Did it even matter anymore? Emily tells me yes, it does. She’s one of those Gen Z kids still trying to make something of herself.
She counts her years obsessively and though she still looks seventeen, she’s turning twenty-one on Sunday. Twenty-ninth of July. I told her I couldn’t remember when Sunday was. She tells me that sometime in the stretch of darkness it’ll be Sunday. She’ll text me, she says. I guess I’ll be twenty-one too. Emily tells me the third of August is much later. I ask if we can turn twenty-one on the same night. She says, why not.
Work
My family doesn’t.
My father is a scientist with regrets. The continuing pattern of time and age wearied him until we died. He had one last project based on life-forms, not his idea, and now there’s nothing. Sometimes I think of him as a soldier. He learned science because he wanted to save people. Science is a war; I think I heard him say that once. The last war he fought was with himself. The war before that, with some people I didn’t know. He didn’t know them either.
I think the responsibility of taking care of our family killed him, way before the No-Sun ever did. But now he’s alive. Now he has a new car. Now he kisses us hello and sings old Parokya ni Edgar songs about being Mr Suave and cooks and cooks because we’re okay now. No one is in danger.
My father feared death and now no one can die.
My mother is a teacher who never had the chance to teach. Now when everyone wakes up, she kisses us goodbye and drives to the school for people who still want to learn. Kids and adults and everyone in between.

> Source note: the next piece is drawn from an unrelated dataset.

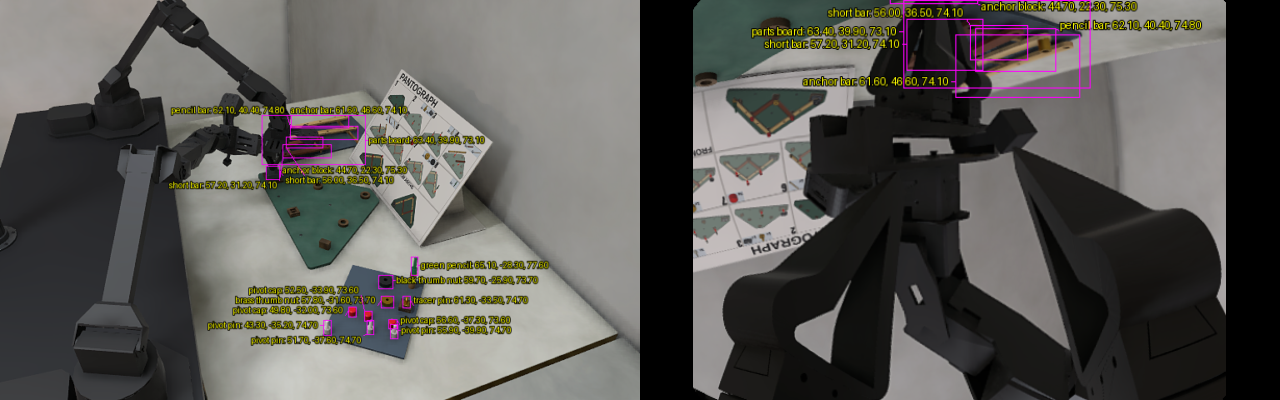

Everyone who didn’t have the chance before, who can take the chance now. She technically works but she tells me anak, it’s not work. It’s not work if you love it.
My sister has been working all her life but, like everything else, one day it just stopped. She has the money and the savings and the plans, but no one to do the plans with, she says, it’s so important to have someone to be with so if you don’t then what’s the point? She wants to travel but the airports are always packed nowadays. Pilots don’t want to fly. No one dies but planes still disappear into the sea. Don’t be like me, she says.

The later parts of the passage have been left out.